雪の中からほほ笑むフクジュソウ(大町市平)

雪に埋もれ淡い日差しを集めて咲くフクジュソウ。残雪の中に温かな春の領域をつくる=ニコンD5、ニコンAFマイクロニッコール105ミリ

癒やしを届ける小さな春の窓

暖冬傾向で記録的に雪が少ない今冬の松本平。北端の木崎湖に近い大町市平地区の雪の中で、ほほ笑むように咲くフクジュソウに出合った。
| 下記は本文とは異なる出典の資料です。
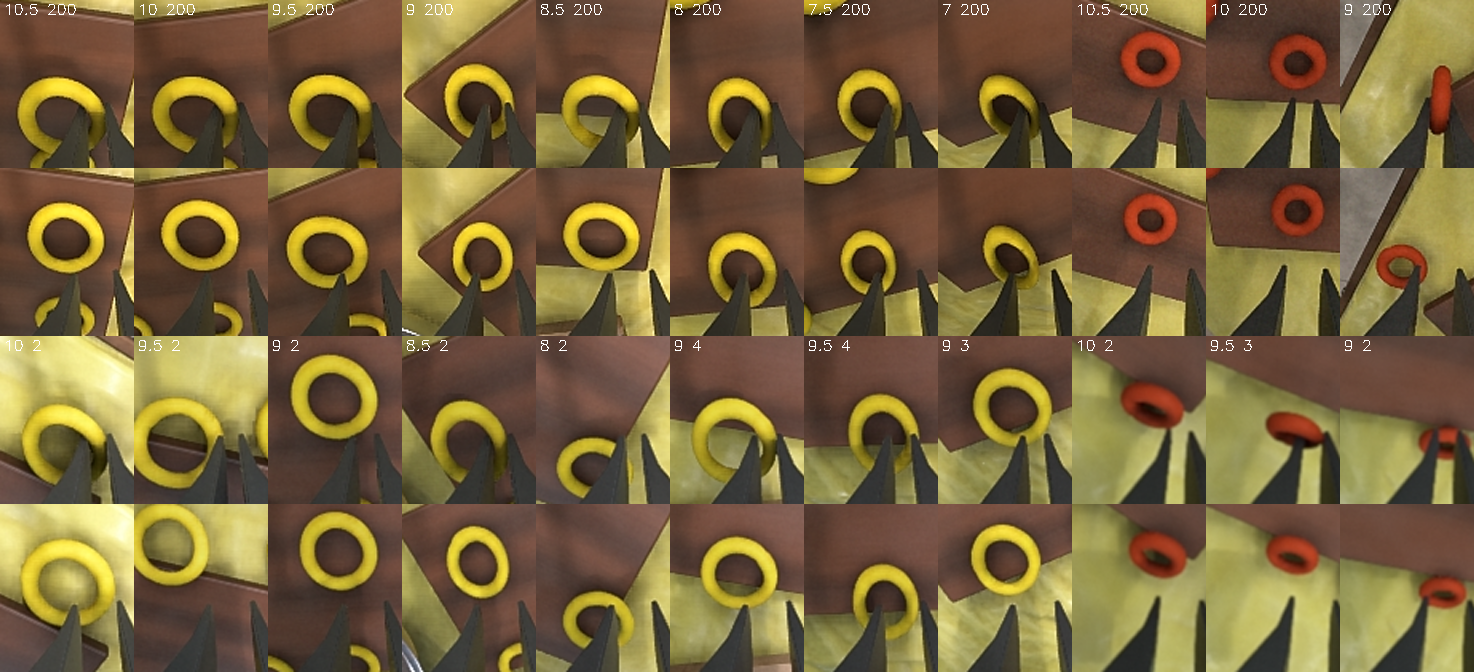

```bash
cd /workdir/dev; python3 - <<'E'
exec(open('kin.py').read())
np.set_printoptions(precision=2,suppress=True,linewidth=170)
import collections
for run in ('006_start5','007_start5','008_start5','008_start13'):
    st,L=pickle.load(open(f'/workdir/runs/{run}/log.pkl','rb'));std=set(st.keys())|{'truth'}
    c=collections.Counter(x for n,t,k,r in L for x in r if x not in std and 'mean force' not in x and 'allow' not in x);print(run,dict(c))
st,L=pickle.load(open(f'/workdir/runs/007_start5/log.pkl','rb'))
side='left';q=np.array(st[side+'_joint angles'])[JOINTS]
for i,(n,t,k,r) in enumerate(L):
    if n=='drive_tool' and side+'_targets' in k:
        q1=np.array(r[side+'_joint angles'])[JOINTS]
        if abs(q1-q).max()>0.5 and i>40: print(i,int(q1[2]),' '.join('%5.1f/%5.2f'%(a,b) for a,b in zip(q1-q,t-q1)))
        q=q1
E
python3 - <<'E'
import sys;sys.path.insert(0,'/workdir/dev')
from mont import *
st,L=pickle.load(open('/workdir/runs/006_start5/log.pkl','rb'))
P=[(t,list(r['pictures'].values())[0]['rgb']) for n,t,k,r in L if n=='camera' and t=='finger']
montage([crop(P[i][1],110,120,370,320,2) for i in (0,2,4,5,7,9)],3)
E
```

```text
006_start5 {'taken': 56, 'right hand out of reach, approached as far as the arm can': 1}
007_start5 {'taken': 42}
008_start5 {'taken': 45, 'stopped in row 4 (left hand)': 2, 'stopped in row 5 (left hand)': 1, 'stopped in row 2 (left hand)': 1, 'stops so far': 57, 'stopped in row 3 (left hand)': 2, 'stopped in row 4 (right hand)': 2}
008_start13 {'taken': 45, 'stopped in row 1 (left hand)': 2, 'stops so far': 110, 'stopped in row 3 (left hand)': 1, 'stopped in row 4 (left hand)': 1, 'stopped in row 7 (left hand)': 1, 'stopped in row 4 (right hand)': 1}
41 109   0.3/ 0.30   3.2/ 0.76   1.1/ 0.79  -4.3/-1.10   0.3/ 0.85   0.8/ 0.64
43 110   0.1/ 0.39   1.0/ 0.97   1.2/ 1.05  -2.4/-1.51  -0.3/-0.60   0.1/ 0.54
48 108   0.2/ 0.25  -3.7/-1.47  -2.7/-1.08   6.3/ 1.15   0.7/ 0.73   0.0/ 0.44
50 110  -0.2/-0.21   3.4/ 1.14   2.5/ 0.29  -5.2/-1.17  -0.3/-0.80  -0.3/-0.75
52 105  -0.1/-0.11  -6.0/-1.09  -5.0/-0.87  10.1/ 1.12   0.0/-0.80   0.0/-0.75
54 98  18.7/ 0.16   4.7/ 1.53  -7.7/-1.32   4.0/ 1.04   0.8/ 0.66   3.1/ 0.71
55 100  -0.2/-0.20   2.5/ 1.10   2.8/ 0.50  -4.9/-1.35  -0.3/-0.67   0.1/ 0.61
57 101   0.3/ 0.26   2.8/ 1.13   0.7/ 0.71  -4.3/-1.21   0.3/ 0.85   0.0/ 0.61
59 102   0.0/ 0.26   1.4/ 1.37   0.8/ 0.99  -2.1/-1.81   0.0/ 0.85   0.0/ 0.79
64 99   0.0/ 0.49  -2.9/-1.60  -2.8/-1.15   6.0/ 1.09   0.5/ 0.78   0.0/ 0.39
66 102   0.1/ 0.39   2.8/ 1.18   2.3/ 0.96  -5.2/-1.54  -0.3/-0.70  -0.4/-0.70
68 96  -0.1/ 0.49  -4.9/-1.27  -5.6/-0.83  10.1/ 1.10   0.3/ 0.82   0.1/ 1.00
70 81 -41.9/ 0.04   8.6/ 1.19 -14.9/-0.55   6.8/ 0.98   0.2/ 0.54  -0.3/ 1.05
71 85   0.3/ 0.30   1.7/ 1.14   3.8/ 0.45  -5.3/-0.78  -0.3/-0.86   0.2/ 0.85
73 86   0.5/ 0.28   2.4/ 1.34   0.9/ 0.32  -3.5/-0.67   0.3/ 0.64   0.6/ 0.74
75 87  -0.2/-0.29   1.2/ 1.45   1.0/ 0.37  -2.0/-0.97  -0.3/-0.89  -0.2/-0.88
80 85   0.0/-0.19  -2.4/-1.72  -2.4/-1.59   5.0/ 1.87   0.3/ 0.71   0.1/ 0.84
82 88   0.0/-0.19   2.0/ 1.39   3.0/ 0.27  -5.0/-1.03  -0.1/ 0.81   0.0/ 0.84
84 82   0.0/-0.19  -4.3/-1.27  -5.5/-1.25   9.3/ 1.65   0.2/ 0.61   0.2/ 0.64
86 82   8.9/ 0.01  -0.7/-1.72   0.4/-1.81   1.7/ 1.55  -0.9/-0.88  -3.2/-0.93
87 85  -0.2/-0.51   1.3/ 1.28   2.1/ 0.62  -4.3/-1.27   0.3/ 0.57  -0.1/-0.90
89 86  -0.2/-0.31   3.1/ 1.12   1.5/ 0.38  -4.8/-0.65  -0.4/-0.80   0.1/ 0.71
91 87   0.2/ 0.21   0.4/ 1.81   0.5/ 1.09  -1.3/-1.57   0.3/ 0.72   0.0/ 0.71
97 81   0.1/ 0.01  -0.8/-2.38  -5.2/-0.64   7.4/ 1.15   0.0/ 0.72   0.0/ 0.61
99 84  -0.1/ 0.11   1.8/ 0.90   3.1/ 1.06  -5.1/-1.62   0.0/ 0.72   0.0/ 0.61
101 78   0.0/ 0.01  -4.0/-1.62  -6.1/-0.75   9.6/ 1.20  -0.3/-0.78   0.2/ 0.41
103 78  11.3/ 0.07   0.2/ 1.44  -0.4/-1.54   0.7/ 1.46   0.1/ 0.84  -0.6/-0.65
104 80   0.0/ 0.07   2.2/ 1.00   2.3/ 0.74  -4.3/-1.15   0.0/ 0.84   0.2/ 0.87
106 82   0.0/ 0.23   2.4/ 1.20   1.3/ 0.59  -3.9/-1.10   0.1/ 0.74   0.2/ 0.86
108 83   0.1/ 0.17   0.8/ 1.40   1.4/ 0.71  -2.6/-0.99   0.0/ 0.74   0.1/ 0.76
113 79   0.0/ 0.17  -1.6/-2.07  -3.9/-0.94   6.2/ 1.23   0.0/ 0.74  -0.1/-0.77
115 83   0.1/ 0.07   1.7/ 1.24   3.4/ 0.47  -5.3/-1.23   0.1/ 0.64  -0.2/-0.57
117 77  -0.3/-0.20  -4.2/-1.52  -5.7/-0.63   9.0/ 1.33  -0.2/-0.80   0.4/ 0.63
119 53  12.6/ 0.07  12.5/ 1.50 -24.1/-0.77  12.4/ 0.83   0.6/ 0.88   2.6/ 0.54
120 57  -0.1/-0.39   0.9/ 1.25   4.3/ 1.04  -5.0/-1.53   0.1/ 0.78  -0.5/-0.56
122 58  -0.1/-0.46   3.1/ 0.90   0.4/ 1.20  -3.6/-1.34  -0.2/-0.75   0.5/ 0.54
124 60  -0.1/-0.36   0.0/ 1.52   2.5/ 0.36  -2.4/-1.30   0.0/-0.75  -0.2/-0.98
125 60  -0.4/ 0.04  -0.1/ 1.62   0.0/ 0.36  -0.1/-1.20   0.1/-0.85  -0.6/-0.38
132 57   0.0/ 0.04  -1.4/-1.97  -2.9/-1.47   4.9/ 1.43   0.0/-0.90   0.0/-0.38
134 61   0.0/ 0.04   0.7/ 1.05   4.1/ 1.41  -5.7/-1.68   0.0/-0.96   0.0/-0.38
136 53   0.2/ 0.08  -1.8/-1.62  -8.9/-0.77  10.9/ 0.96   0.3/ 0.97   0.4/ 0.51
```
ほほ笑みのステージは、残雪に埋もれる南側の斜面の土手。2月17日午前に撮影した。例年より1カ月以上早い。
フクジュソウの花がいち早く周りの雪を解かし、小さな春の領域をつくっている。開いた雪の窓の中で、金杯を思わせるような花の姿が癒やしの世界へいざなう。
レース状に残った雪に包まれて咲く株を見つけ、マイクロレンズで迫った。雪の中で咲く生命力の強さが伝わってきた。
花は日が当たると一斉に開き、陰ると早々と閉じる。他の野草に比べ光の明暗に機敏に反応する。花びらはパラボラアンテナのように開き、淡い春の光を集めて咲く。その角度が絶妙で、花の中心に温もりを集め、大切な雌しべを守っていることにも驚かされる。寒さの中で、命をつなぐ賢さを備えていて不思議だ。
学名は、アドニスラモサ(Adonisramosa)。キンポウゲ科に分類され、世界には30種以上があり、日本固有種もある。漢字では「福寿草」。旧暦の元旦(2月初めごろ)に咲くことから「元日草」とも呼ばれ、春を告げる花として知られる。花言葉は「幸せを招く」「永久の幸福」である。